Las mentiras del espejo

Hicham Berrada
Tenía 13 años y estaba rellenita, no, gorda, esa es la verdad. «Vaca gorda», decía el último mensaje anónimo. Me sentía culpable. ¿Por qué? Pues por todo: por comer, por no ser perfecta... Creía que si adelgazaba me iban a querer. Empecé a dejar de comer. Comenzó mi suplicio.

Hablaba lo justo. Ni eso. Buscaba la soledad y me molestaba que alguien interfiriera en mis cosas. Como mi madre que entraba en mi cuarto con cualquier excusa:«Te hago esto, te apetece aquello». Yo le rogaba/exigía: ¡Vete y déjame en paz! Aprendí a mentir. A mis padres de manera compulsiva. Cuando me obligaban a comer me metía los dedos para devolver y los kilos bajaban. Y pensaba que era yo la que controlaba mi vida. Ilusa.

Entré en una espiral de miedo y autodestrucción que me introdujo en un mundo paralelo sin lazos de conexión con la realidad. El monstruo que me dominaba me seguía con la mirada, escuchaba su respirar: Demasiado gorda. ¡Qué impotencia de vida! Sin meta, sin final, sin esperanza. Quería matar el dolor que me hacía sentir tanto dolor.

Recuerdo que la lluvia caía sobre los cristales de la ventana y en casa reinaba el silencio de congoja habitual. Me sentía al límite de lo que podía soportar.
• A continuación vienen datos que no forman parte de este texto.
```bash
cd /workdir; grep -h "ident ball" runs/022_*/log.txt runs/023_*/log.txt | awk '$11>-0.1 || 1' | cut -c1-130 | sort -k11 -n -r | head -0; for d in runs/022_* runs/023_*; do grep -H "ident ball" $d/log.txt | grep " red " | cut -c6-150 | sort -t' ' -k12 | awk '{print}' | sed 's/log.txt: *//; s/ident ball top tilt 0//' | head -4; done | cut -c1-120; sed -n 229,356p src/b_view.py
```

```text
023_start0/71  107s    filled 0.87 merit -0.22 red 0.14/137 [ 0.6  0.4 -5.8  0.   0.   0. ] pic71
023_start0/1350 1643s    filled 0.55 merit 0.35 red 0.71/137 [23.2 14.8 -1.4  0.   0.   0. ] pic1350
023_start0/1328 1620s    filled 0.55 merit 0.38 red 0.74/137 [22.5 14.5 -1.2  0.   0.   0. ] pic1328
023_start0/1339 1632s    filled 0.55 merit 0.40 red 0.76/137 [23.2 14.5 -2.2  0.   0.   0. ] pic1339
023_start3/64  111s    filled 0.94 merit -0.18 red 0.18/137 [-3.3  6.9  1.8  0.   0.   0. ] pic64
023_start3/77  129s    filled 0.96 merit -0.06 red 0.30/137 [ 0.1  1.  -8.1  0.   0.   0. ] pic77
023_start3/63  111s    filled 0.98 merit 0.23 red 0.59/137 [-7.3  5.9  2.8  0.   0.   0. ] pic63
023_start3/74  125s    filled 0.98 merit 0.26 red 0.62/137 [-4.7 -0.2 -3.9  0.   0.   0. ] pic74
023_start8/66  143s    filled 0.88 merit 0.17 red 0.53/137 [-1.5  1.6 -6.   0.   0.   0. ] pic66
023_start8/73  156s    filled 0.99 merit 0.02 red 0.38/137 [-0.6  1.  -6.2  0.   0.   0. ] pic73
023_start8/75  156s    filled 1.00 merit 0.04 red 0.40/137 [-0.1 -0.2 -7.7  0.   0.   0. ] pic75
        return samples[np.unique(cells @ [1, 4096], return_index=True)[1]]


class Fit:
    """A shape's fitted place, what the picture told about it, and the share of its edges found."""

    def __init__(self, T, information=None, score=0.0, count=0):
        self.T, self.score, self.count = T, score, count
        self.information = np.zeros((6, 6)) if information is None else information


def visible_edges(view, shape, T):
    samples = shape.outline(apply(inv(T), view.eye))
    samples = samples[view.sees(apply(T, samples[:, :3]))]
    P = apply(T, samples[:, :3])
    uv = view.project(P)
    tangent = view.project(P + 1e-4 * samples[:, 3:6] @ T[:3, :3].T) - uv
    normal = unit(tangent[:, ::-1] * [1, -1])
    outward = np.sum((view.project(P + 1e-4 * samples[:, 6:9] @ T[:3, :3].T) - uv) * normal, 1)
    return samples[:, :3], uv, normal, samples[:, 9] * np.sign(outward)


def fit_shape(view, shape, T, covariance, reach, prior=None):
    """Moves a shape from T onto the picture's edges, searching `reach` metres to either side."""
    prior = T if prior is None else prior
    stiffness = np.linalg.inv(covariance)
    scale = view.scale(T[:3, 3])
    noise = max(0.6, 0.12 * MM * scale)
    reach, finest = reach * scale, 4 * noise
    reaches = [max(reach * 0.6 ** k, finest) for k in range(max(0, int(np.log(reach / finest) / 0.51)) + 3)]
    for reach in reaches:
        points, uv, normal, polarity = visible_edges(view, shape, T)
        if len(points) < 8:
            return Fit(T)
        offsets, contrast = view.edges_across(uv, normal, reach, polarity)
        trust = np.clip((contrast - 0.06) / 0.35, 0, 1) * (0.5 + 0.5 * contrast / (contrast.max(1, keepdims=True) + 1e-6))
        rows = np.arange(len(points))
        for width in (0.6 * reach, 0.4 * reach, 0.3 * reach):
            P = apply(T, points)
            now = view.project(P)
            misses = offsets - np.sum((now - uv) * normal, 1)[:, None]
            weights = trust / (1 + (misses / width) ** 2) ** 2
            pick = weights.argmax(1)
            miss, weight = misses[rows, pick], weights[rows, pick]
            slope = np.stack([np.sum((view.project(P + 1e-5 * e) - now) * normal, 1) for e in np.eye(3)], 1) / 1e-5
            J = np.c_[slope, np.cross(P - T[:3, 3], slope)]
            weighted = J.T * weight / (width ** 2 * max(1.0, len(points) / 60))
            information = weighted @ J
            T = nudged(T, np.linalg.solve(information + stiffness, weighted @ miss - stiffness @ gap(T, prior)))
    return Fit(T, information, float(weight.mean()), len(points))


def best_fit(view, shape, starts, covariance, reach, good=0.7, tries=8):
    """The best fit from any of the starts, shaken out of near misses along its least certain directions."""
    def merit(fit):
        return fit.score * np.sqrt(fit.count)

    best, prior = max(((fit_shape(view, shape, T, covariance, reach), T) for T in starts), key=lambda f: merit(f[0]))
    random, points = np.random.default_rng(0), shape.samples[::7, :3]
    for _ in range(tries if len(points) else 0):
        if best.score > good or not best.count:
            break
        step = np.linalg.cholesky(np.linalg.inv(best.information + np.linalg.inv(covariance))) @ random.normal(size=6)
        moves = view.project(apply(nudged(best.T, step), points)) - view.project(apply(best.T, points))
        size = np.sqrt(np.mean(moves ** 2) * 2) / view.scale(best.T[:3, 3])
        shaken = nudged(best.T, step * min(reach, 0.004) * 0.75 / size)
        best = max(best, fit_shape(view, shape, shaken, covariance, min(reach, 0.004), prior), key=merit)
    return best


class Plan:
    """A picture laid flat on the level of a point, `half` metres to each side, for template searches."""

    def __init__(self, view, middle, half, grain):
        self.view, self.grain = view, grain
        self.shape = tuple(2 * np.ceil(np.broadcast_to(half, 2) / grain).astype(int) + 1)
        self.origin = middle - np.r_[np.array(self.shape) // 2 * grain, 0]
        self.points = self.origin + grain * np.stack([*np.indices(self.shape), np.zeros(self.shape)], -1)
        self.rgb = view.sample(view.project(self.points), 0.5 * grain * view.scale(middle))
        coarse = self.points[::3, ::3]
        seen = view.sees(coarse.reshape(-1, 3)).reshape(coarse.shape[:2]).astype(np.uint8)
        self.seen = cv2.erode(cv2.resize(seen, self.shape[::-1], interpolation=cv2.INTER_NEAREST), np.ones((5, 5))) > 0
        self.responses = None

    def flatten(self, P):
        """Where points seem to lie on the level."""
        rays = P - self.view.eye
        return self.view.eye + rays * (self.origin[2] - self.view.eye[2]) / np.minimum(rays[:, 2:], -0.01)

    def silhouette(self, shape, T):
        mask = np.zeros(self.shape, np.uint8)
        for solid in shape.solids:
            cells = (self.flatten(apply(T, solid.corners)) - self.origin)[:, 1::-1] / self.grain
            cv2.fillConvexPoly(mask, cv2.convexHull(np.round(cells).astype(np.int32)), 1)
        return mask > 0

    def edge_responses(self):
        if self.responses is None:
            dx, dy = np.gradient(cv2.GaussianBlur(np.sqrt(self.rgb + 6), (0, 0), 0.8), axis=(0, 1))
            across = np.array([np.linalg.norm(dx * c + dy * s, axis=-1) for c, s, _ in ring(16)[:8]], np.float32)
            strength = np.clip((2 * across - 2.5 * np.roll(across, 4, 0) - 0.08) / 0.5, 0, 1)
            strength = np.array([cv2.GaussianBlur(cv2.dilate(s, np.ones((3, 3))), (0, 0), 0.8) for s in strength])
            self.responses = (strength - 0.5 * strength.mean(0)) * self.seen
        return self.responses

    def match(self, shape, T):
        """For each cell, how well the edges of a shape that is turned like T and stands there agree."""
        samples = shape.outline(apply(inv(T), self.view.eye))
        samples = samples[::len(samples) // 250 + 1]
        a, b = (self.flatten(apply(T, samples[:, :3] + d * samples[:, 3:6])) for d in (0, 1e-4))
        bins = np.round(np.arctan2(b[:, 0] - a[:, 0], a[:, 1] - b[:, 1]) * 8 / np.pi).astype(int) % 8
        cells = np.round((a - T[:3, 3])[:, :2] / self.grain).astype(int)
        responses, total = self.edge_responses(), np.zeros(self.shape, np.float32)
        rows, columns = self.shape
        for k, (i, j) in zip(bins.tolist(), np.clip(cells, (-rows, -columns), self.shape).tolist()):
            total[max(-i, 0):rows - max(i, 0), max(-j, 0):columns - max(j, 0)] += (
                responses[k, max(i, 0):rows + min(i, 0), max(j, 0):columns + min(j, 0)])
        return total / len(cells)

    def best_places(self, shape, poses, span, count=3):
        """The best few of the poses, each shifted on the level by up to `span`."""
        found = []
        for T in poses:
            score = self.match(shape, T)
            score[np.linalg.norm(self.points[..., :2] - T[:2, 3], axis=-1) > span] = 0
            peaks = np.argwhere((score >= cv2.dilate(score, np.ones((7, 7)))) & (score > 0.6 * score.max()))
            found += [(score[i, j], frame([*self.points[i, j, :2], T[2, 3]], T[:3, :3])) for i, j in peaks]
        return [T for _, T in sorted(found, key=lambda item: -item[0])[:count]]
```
Rompí un cristal y... La sangre corría por mis manos, entre mis dedos hasta llegar al suelo. El torbellino mental me mareaba.

¡Mis padres! Les había hecho tanto daño. No se puede ir por la vida disfrazada de la joven perfecta cuando tu existencia es una mierda. Fastidiando la vida a las personas que te quieren solo por hacerles sentir mal. Tenía que surgir de los abismos, porque si mi fin estaba próximo, que al menos ellos supieran los padres tan extraordinarios que eran.

Aferrada al marco de la puerta, grité: ¡Mamá!